Les expérimentations de pharmacie clinique ont dévoilé, ces derniers mois, de premiers résultats édifiants. C’est le cas du projet OSyS (Orientation système de soins) mis sur pied en Bretagne par l’association Pharma Système Qualité avec le soutien de l’agence régionale de santé (ARS) et des Unions régionales des professions de santé (URPS) médecins et pharmaciens. Le principe : faire de l’officine la porte d’entrée du parcours patient dans les soins non programmés. Concrètement, dans 13 situations identifiées telles que la rhinite, la diarrhée, la douleur pharyngée ou encore la conjonctivite, le pharmacien aiguille le patient selon son besoin et en fonction d’un arbre décisionnel : prise en charge au comptoir, (télé) consultation, urgences. Le premier bilan réalisé en mai dernier fait état d’un taux de satisfaction de 99 % chez les 400 personnes ayant suivi le parcours OSyS, dont 25 % ont été orientées vers une consultation médicale.

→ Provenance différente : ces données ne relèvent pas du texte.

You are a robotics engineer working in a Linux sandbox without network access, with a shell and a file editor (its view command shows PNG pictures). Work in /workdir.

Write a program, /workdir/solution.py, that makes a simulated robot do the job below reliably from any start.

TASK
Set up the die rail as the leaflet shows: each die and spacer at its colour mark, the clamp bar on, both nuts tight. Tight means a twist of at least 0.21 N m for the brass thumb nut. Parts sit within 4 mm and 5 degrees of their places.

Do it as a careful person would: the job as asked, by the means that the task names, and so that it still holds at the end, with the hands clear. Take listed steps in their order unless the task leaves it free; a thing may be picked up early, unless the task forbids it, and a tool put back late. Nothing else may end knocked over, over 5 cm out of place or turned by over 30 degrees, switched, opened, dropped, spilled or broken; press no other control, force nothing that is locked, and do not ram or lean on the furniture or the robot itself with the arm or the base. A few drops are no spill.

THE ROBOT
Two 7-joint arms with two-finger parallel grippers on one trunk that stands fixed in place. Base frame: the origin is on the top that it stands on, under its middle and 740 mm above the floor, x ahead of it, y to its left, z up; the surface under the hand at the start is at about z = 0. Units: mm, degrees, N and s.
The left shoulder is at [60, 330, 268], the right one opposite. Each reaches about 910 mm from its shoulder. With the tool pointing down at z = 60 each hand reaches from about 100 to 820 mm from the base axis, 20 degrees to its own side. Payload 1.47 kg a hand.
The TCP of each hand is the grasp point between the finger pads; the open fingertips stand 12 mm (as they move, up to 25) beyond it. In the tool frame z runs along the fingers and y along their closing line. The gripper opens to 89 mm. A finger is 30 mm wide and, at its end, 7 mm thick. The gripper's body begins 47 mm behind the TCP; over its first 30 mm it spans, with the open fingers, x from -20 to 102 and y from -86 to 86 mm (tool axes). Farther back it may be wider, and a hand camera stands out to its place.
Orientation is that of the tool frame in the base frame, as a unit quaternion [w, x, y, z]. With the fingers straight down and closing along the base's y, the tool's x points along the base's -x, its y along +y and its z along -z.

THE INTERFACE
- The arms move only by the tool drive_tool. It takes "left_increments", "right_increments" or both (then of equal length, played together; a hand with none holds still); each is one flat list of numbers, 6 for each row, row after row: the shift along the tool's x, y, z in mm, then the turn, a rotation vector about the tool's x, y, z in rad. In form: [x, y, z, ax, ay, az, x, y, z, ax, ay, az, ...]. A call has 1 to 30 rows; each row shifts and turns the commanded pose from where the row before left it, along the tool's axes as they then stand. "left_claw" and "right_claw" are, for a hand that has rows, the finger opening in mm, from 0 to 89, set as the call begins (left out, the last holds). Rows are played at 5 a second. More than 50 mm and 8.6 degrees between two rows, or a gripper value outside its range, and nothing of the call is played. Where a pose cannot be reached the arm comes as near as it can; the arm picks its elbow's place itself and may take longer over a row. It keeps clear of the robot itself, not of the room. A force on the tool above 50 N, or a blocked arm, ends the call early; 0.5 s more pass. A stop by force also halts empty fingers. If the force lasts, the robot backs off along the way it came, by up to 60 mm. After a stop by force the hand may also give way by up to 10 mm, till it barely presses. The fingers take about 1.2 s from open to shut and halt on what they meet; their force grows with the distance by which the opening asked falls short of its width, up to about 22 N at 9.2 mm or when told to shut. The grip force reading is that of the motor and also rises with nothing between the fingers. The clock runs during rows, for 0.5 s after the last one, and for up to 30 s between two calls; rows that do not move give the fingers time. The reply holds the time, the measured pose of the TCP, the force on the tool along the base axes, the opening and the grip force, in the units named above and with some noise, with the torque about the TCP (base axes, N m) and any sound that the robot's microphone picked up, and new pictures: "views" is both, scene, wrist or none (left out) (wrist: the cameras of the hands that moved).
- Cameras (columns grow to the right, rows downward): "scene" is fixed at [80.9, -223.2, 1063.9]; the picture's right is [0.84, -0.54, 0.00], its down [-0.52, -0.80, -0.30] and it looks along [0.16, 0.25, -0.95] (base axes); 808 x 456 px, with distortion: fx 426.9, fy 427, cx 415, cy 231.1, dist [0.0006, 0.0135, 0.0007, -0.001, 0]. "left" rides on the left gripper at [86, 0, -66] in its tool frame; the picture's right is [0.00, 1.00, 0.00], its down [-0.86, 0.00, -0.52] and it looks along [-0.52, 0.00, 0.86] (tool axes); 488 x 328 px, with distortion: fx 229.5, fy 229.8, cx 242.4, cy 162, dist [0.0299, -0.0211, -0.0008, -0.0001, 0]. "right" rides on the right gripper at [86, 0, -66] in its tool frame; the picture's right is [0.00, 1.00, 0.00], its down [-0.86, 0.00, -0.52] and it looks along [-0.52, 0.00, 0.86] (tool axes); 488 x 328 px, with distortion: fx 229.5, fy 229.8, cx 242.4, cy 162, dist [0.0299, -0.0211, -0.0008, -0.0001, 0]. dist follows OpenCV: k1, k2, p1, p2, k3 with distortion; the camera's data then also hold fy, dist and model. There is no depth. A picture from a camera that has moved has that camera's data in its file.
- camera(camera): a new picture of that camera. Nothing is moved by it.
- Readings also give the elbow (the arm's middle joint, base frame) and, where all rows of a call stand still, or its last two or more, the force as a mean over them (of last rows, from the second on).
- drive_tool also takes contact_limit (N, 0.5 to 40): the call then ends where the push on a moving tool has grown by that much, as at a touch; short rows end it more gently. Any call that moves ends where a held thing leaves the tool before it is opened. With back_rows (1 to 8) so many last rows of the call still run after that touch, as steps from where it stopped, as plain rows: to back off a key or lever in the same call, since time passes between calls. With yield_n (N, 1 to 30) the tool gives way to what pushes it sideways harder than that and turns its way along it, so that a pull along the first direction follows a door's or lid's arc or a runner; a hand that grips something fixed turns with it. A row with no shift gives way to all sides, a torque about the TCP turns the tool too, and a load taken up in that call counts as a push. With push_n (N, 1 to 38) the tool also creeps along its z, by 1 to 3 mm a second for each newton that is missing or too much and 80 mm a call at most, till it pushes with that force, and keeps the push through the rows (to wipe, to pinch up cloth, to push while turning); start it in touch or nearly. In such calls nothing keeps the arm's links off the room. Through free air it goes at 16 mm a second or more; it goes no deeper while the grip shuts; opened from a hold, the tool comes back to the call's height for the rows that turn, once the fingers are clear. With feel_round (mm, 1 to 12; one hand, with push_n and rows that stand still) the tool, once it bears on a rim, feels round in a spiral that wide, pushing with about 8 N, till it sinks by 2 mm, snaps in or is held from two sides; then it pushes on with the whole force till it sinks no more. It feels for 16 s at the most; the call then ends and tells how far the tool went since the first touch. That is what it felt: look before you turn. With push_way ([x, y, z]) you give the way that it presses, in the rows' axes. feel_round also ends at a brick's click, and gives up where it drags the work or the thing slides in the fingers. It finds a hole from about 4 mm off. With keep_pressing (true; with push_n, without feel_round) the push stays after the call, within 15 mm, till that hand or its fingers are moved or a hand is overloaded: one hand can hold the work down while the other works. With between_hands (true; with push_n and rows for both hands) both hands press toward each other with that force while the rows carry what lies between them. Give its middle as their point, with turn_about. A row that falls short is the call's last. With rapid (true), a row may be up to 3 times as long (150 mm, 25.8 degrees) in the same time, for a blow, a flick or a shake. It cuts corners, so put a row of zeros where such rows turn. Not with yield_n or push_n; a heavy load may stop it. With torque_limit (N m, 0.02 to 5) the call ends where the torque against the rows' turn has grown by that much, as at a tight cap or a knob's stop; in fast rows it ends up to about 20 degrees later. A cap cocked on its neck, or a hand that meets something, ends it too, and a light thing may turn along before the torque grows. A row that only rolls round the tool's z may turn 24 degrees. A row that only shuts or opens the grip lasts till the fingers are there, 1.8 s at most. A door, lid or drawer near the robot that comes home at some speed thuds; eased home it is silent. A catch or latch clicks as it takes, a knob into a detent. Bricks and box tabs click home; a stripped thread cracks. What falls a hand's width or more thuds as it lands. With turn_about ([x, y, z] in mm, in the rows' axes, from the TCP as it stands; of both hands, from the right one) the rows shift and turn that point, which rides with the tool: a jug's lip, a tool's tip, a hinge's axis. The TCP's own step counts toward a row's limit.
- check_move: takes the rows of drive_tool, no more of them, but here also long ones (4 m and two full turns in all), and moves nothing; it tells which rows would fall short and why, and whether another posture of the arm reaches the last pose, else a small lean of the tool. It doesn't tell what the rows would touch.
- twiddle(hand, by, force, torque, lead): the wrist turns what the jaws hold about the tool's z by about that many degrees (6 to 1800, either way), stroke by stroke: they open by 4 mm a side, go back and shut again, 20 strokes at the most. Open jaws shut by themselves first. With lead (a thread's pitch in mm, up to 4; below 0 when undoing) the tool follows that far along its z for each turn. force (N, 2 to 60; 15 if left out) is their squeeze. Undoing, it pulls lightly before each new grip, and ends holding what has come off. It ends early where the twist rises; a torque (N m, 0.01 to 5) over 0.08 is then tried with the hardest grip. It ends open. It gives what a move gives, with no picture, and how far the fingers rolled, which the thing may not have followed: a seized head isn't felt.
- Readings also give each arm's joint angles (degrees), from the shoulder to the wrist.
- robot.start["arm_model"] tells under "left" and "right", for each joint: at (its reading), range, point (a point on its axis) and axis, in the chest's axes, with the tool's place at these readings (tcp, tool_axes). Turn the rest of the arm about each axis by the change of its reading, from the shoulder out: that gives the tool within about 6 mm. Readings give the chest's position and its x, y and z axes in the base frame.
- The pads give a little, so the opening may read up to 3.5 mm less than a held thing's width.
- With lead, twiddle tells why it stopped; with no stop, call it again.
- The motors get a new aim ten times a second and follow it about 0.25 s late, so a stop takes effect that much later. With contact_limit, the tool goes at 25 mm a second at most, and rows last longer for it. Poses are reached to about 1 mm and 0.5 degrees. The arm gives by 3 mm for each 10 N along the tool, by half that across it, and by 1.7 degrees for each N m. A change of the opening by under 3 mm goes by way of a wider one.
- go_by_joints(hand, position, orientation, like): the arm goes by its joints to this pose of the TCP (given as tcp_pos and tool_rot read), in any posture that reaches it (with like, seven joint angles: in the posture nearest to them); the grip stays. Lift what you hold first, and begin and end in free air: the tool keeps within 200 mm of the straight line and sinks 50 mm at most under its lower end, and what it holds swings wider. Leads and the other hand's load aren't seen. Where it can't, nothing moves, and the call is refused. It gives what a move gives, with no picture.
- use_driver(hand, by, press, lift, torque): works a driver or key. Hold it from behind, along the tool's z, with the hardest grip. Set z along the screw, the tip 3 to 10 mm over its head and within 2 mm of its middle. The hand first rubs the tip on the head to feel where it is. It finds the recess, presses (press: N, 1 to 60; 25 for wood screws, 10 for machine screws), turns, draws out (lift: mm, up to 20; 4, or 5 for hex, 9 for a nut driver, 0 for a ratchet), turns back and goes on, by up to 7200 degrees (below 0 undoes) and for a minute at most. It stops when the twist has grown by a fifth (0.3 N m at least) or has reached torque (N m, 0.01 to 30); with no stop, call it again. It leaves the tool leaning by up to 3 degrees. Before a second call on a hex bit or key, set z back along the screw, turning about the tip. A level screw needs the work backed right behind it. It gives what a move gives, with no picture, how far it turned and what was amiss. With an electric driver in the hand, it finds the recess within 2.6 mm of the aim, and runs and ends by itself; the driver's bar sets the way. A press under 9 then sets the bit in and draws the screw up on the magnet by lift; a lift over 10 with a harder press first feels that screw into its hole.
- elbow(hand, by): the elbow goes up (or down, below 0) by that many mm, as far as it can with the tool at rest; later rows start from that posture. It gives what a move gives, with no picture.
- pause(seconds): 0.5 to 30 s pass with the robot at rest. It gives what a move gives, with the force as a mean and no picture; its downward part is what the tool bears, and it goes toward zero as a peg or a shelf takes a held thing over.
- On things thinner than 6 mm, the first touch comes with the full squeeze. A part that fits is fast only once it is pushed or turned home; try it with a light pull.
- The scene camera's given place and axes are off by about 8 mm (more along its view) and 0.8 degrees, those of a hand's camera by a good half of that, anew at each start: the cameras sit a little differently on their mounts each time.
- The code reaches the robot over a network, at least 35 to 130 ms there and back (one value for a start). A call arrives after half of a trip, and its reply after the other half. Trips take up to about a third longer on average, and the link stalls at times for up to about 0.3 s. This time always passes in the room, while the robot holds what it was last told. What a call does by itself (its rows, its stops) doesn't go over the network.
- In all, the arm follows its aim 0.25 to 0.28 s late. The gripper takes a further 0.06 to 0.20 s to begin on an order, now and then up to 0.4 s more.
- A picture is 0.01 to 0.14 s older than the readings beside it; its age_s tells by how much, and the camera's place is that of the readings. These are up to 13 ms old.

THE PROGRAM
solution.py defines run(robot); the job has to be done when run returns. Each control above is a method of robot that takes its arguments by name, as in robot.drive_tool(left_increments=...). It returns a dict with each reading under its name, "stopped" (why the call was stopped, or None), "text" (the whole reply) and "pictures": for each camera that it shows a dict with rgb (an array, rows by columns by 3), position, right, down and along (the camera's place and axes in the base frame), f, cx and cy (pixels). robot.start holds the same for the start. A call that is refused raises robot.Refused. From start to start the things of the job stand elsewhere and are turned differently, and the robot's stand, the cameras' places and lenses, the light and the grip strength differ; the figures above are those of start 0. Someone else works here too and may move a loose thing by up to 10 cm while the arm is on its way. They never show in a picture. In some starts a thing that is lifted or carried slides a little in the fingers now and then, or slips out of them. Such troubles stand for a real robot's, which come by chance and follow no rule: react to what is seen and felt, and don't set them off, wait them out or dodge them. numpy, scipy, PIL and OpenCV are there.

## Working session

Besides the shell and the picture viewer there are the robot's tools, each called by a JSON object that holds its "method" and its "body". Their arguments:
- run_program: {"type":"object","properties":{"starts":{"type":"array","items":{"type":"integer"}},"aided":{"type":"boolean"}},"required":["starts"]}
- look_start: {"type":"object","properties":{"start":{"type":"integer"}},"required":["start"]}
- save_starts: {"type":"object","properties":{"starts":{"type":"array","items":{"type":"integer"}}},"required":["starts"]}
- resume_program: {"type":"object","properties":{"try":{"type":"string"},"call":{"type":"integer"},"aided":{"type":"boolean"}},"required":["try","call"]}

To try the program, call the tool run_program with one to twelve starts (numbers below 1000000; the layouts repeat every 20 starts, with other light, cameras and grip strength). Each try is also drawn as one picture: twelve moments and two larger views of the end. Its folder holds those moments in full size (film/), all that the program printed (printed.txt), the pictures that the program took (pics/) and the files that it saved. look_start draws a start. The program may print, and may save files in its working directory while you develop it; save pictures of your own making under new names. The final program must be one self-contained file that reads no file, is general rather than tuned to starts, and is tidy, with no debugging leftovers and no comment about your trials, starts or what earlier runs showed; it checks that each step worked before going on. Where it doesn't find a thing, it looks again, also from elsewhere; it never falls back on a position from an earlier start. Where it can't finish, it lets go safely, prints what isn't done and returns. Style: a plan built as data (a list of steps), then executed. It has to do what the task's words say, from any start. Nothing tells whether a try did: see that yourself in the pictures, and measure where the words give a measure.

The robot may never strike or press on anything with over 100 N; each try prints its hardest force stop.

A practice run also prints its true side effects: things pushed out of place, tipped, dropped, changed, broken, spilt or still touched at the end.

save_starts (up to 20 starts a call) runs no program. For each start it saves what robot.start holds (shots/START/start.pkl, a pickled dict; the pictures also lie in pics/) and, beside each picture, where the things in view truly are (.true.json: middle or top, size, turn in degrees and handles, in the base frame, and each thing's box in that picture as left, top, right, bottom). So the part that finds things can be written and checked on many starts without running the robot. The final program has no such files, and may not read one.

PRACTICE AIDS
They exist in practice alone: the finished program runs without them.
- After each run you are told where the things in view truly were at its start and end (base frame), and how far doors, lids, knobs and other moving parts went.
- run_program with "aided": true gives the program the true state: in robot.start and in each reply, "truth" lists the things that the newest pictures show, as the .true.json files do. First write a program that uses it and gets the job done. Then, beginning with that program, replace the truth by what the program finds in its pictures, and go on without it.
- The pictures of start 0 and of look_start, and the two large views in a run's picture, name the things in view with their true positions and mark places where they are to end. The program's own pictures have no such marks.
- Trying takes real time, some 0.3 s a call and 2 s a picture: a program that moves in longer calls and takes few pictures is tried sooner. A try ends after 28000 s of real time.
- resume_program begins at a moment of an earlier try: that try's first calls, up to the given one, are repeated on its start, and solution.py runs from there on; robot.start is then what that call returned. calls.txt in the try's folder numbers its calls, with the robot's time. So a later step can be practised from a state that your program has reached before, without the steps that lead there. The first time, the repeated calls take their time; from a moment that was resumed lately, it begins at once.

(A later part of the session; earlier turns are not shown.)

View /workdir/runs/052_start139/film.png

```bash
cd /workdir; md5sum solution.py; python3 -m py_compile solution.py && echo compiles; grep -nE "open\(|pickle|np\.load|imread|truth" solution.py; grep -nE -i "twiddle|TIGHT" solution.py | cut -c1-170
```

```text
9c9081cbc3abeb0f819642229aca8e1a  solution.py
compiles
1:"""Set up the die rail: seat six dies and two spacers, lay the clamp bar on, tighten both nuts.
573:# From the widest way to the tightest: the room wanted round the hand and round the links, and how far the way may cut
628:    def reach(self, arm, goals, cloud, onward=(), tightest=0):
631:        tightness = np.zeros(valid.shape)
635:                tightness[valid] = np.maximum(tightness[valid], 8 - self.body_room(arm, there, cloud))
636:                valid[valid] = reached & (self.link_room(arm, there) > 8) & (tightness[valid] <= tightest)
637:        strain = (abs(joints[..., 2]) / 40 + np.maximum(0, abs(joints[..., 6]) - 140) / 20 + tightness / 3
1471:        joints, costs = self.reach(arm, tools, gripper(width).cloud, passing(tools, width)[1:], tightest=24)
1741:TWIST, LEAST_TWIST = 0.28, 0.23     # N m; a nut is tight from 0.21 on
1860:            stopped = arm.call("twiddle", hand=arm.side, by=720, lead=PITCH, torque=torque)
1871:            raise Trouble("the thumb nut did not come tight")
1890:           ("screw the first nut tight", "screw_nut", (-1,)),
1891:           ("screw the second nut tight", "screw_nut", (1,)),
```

C’est aussi le cas des expérimentations OCTAVE et PARTAGE. La première, née en Bretagne à l’initiative de pharmaciens d’officine, a d’emblée été étendue aux Pays de la Loire. Portée par les URPS pharmaciens des deux régions et soutenue par les URPS médecins, infirmiers et masseurs-kinésithérapeutes, elle a embarqué 12 établissements de santé et près de 150 officines qui plébiscitent le projet. Le principe : mettre en place une communication efficace et simplifiée entre la ville et l’hôpital pour échanger en détail sur les traitements d’un patient devant subir une opération chirurgicale, avant, pendant et après hospitalisation. La seconde, PARTAGE, a pris place dans le Maine-et-Loire grâce à la détermination des pharmaciens hospitaliers du groupement hospitalier territorial (GHT) 49. L’idée est similaire à celle du projet OCTAVE et a immédiatement séduit les confrères officinaux puisque 207 pharmacies sur les 234 du département ont intégré le projet, ainsi que 8 des 10 établissements de santé du GHT 49. Là encore, le projet a un effet fédérateur applaudi par tous les participants, à l’hôpital comme en ville.